Chrysler could find lessons in Iacocca's crisis management




By David Goodman
The Associated Press

        DETROIT — It took all the charm Lee Iacocca could muster to win a $1.5 billion federal bailout and keep Chrysler Corp. from bankruptcy in 1978. Now a new financial crisis threatens Chrysler, a unit of Germany's DaimlerChrysler AG, after what was to have been a “merger of equals” two years ago.

        It will take shrewd leadership and strong new products for Chrysler to survive the auto industry's continu- ing consolidation and brutal global competition, some experts say.

        “It's a serious problem. It's not necessarily a fatal one, but it could become one if they don't do something on an urgent basis,” said David Cole, director of the Center for Automotive Research at the Environmental Research Institute of Michigan.

        “There's nothing to get your attention focused like your impending hanging,” Mr. Cole said.

        Chrysler has known hard times before.
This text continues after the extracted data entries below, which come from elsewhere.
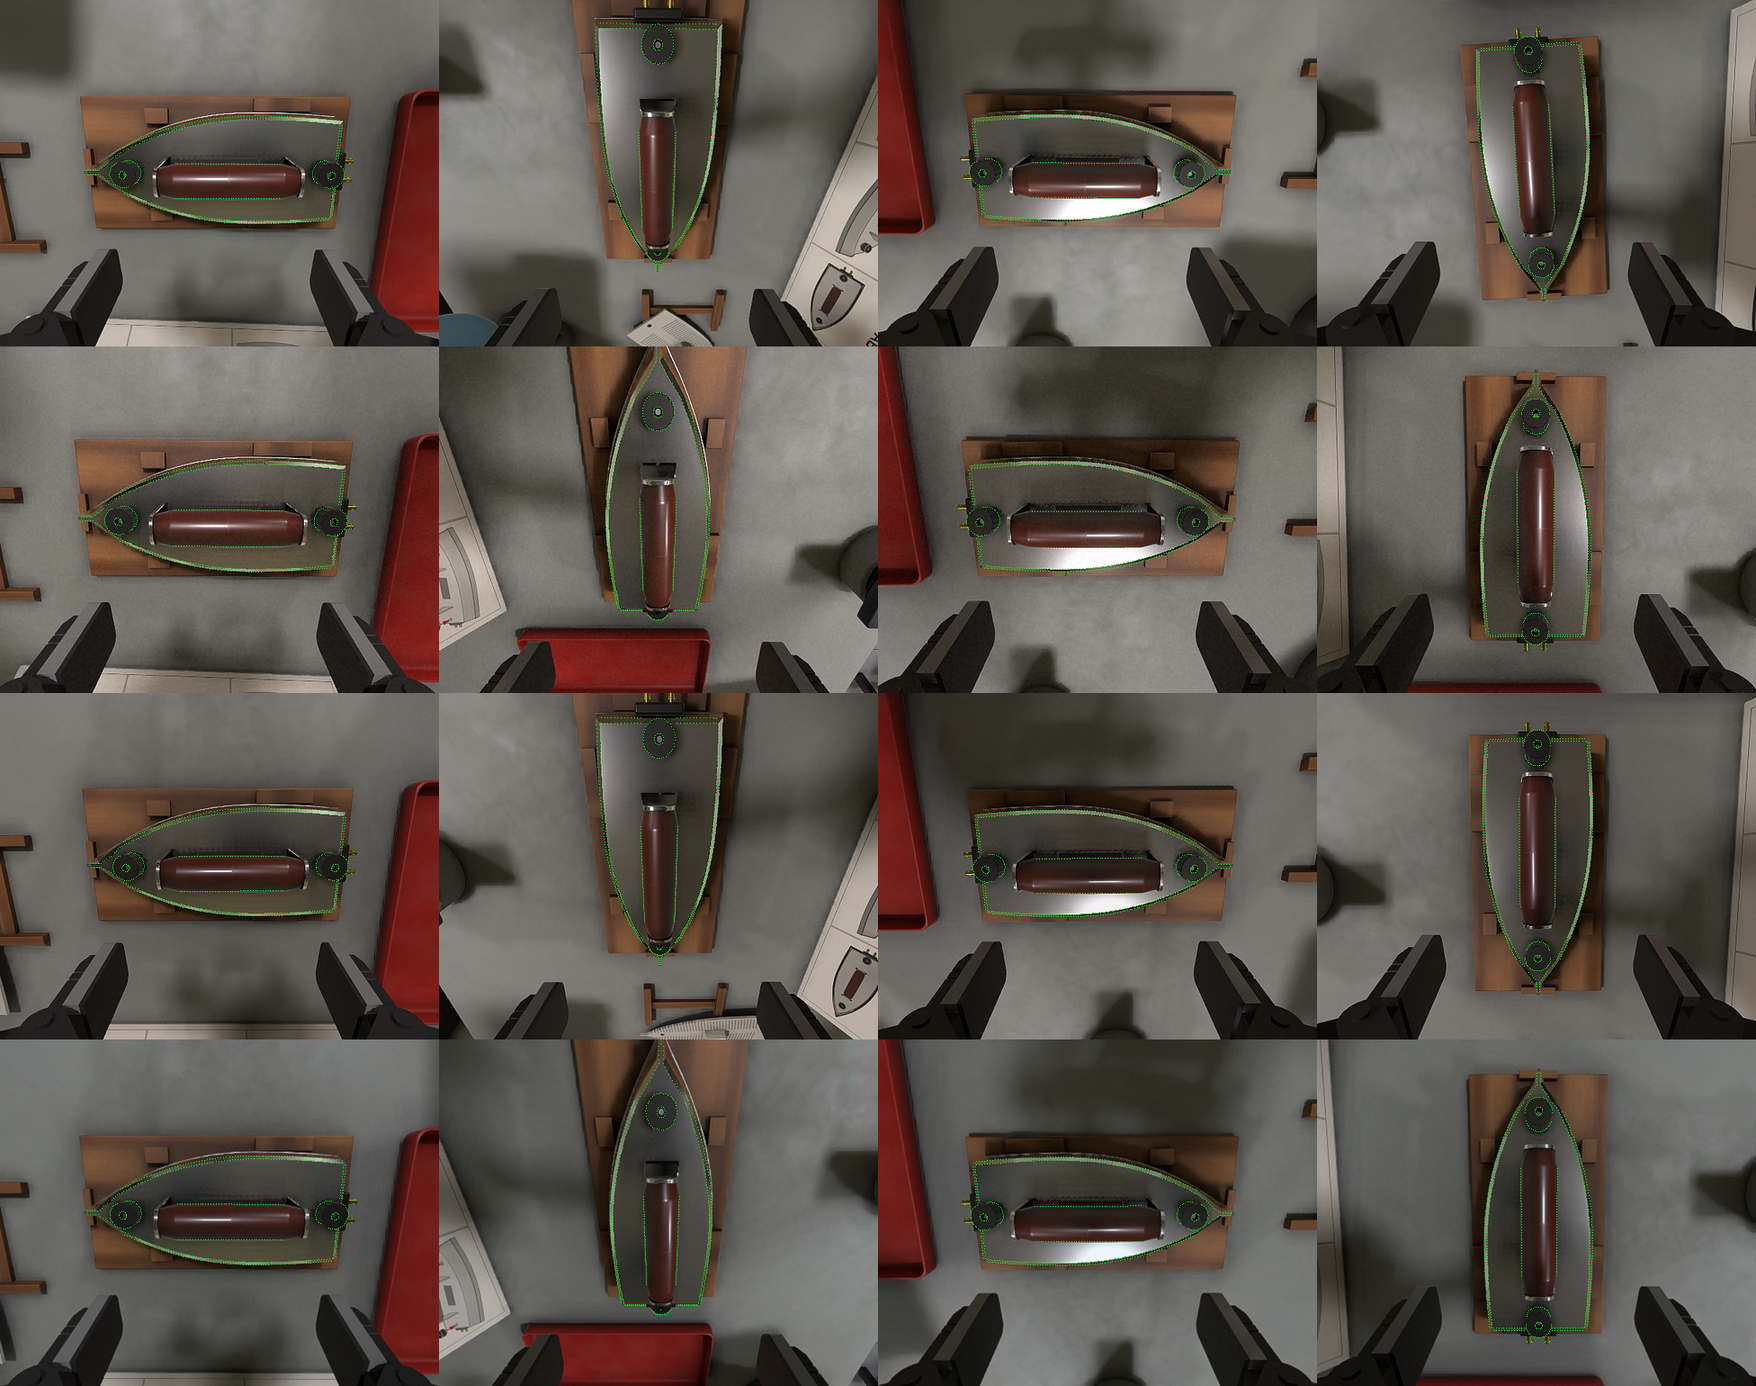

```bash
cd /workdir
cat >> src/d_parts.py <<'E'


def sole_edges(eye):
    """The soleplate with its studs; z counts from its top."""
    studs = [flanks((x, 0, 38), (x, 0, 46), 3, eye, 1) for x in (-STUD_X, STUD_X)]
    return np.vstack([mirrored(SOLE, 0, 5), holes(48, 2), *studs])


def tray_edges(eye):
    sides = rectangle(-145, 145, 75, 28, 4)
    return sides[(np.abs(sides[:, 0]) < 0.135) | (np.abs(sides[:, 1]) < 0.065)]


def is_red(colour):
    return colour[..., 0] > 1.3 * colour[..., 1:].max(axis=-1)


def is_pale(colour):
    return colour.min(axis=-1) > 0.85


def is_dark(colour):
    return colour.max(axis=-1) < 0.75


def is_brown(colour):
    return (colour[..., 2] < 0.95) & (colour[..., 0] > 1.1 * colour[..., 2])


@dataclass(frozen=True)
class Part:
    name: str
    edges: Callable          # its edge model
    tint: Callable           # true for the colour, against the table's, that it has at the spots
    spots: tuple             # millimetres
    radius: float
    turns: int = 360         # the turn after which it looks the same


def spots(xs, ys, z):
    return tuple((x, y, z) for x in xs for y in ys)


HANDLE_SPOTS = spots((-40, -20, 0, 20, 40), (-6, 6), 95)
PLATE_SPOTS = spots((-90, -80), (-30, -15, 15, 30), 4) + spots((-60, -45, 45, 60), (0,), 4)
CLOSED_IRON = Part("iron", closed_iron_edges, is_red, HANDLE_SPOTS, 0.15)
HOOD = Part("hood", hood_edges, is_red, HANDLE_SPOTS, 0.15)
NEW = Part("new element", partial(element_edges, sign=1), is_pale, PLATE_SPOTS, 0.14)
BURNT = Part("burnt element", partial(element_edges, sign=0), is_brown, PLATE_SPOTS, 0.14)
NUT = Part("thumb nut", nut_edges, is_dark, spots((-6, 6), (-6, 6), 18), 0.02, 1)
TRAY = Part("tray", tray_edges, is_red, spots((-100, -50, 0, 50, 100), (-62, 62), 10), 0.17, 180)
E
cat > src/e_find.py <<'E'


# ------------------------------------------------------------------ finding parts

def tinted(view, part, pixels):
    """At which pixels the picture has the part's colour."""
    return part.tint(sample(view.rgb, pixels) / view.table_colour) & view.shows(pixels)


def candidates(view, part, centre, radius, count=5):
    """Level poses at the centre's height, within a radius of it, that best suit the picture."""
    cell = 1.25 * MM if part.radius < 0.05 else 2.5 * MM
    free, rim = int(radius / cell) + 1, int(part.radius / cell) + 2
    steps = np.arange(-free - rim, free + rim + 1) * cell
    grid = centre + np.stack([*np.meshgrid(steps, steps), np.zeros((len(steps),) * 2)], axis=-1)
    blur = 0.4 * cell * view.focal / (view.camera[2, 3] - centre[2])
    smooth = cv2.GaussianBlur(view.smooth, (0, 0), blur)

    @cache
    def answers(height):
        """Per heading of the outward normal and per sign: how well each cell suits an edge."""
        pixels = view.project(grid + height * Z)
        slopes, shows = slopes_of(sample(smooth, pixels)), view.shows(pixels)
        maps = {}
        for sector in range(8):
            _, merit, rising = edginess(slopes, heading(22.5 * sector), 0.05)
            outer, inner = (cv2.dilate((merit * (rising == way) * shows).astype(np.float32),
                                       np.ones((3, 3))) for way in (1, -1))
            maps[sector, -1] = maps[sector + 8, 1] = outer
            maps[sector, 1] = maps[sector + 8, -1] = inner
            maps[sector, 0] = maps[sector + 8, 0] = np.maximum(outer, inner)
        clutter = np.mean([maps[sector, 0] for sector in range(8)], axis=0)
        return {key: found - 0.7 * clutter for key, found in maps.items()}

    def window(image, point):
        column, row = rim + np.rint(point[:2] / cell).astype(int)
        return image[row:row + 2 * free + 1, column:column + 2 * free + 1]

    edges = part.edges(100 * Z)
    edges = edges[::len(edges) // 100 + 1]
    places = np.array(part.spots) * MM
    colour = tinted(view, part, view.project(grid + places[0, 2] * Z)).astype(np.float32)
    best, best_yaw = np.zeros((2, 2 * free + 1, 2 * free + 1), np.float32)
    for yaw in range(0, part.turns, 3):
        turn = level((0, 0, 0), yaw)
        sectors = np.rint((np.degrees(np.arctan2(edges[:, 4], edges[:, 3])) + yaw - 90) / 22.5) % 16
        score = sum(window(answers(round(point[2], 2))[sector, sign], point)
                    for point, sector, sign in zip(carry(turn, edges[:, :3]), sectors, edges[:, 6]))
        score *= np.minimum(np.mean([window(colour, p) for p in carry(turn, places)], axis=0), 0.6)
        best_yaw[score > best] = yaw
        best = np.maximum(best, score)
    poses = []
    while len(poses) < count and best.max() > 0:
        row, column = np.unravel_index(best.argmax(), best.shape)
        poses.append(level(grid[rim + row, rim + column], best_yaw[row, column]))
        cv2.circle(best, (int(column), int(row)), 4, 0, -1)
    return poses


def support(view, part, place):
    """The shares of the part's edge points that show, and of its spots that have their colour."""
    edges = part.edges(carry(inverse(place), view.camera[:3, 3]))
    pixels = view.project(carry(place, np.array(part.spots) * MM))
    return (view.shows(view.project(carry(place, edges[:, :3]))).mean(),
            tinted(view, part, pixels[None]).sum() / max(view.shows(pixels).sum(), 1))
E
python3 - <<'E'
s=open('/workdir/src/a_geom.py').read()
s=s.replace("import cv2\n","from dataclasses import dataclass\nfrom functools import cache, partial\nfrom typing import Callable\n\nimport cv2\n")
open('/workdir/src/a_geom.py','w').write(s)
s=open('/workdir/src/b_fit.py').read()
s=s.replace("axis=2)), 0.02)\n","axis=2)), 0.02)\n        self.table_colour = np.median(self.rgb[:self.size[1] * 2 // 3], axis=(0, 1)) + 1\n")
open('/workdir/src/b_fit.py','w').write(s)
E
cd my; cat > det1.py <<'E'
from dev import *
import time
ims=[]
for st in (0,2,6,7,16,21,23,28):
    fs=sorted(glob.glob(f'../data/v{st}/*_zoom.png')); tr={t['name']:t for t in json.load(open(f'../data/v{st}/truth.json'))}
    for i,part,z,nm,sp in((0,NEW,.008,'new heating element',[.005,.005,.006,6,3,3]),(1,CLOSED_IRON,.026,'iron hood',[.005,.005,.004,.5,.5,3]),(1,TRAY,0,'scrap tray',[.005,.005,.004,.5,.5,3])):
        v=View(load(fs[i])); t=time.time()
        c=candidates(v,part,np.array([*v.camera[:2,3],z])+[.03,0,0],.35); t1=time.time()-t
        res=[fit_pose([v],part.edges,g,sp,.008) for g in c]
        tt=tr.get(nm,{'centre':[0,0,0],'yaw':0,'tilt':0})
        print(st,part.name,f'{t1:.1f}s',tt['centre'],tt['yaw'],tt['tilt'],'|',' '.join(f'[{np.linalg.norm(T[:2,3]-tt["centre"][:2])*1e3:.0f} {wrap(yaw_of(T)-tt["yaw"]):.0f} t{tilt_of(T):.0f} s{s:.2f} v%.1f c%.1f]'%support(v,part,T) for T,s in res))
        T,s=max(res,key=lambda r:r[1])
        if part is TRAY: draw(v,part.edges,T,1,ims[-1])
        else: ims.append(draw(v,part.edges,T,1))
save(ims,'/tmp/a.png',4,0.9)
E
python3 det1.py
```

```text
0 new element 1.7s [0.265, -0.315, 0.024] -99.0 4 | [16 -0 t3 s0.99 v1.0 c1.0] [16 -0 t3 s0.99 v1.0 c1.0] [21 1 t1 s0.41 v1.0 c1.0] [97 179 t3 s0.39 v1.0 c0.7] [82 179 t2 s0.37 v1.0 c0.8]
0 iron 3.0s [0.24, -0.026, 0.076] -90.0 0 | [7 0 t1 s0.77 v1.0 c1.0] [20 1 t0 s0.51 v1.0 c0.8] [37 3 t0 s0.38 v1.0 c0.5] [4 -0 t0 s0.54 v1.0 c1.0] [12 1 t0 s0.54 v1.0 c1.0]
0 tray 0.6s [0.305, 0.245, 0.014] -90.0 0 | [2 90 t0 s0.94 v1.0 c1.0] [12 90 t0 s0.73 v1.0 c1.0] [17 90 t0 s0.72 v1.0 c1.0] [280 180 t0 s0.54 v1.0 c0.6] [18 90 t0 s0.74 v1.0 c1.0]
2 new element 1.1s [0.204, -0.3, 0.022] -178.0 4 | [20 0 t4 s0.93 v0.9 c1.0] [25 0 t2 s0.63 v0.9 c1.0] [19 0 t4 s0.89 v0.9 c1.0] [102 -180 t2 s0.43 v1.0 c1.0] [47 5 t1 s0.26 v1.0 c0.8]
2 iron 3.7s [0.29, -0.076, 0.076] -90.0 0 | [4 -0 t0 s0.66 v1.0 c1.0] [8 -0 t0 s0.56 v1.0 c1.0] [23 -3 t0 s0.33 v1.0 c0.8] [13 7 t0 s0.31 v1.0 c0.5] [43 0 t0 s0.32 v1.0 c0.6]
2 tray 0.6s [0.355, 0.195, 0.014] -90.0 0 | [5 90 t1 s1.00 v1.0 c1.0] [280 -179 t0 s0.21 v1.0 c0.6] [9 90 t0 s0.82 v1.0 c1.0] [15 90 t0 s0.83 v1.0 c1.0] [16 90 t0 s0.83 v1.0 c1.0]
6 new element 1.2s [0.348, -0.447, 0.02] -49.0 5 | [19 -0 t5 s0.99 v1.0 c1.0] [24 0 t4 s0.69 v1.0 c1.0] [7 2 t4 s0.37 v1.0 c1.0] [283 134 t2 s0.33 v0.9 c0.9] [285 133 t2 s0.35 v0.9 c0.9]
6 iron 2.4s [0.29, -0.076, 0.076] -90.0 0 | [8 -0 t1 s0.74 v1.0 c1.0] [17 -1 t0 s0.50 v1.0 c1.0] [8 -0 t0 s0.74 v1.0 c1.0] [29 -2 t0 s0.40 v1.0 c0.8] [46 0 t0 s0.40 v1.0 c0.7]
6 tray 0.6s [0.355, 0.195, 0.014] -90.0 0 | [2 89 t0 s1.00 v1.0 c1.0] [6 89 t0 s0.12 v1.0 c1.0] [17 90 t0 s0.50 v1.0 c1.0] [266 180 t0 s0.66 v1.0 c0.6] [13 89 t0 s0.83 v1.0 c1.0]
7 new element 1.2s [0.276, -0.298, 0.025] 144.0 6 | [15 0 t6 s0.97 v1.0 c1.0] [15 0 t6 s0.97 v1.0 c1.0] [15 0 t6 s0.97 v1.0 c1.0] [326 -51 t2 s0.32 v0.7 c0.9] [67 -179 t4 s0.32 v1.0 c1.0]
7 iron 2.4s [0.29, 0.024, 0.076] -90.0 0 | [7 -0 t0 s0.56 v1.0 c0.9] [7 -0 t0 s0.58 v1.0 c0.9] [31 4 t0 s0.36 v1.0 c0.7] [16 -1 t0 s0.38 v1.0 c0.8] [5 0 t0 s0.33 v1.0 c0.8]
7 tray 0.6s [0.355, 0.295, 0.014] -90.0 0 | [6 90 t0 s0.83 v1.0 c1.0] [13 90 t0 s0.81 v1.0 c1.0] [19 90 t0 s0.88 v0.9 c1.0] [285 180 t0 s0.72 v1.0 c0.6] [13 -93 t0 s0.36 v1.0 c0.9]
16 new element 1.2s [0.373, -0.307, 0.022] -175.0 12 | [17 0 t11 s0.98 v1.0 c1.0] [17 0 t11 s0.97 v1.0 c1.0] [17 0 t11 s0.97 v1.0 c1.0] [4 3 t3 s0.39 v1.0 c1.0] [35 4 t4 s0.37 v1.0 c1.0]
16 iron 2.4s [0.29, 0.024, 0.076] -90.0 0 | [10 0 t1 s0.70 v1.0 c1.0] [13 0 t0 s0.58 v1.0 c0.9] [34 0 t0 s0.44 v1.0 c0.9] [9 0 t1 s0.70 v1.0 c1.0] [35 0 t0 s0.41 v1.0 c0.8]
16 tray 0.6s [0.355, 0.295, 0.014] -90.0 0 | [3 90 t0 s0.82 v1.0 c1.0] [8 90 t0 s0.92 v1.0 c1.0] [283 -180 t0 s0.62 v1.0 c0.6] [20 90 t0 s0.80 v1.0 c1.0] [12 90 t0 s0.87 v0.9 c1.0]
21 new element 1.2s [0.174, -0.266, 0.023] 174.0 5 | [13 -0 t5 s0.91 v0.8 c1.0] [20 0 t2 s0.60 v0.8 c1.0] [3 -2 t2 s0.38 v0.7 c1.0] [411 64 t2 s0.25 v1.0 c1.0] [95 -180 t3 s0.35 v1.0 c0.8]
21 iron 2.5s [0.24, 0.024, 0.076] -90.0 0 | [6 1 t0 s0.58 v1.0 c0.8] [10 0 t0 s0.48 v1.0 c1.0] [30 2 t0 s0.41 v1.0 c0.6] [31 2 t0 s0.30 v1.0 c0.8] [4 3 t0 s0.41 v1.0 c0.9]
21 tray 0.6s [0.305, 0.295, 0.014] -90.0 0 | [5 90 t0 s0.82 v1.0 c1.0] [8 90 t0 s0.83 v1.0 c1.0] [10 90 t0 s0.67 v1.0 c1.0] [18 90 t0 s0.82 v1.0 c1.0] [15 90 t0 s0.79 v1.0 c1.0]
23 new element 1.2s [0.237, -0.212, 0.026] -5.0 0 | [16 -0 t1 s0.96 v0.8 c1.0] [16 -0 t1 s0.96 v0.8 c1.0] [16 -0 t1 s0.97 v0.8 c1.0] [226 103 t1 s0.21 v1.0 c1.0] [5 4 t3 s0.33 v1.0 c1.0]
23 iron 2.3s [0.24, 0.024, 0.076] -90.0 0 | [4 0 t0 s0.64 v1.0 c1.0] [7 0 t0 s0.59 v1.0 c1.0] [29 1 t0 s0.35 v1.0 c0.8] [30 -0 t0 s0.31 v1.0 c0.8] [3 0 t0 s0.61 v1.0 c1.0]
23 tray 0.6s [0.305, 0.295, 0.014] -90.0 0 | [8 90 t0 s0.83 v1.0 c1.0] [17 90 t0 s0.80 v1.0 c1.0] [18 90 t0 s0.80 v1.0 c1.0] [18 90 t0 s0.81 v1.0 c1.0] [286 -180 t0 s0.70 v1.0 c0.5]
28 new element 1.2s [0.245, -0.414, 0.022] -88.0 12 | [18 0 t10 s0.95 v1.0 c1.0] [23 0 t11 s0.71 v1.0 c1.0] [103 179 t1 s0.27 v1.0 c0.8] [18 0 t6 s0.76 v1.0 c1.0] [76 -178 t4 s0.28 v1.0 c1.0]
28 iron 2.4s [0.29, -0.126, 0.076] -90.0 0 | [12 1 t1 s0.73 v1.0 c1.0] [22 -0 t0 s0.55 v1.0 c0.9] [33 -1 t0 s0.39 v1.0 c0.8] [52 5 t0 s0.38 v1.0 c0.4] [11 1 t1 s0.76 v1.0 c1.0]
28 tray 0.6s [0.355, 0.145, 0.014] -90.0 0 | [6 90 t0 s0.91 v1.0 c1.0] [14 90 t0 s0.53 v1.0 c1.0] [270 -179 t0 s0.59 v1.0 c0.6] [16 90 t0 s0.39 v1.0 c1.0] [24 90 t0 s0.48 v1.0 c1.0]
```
        The smallest of the Big Three U.S. automakers, it was caught unprepared in the 1970s by high gasoline prices and the public's shift to small cars.

        Chrysler's board turned to Mr. Iacocca, former president of Ford Motor Co., in 1978. He negotiated a bailout package that included plant closings and layoffs,

        worker concessions and federal loan guarantees.

        The company introduced K-cars, the Plymouth Reliant and Dodge Aries, front-wheel drive midsize cars with fuel-efficient engines, and minivans, which quickly replaced the station wagon as the family vehicle of preference.

        In 1983, it paid back guaranteed loans seven years early.

        But as trade barriers fell, competition became tougher than ever in the 1990s, and companies began to seek advantage through mergers and acquisitions, Mr. Cole said.

        Among those consolidations was the creation of DaimlerChrysler through the merger of Chrysler with Germany's Daimler-Benz AG in 1998.

        The new German-led company did not stop there, recently buying large stakes in Japan's Mitsubishi and South Korea's Hyundai. But the Mitsubishi and Hyundai acquisitions were a “tremendous drain on cash, as well as on management attention,” Mr. Cole said.

        Doug Fraser, former United Auto Workers president, said comparisons with Chrysler's brush with bankruptcy two decades ago are unwarranted.

        “This situation is not nearly as difficult as it was in 1979, '80 and '81,” he said.

        In the long run, what matters most is Chrysler's ability to develop and make vehicles that people want to buy, said analyst David Garrity of Dresdner Kleinwort Benson in New York.

        Chrysler will survive, but not necessarily in its present form as a unit of DaimlerChrysler, Mr. Cole predicted. DaimlerChrysler has denied it plans to unload Chrysler.

        If consumer confidence rebounds as a result of interest rate and tax cuts, Chrysler could emerge healthy and profitable, he said.

        “If it continues to fall, we've got a real problem,” he said.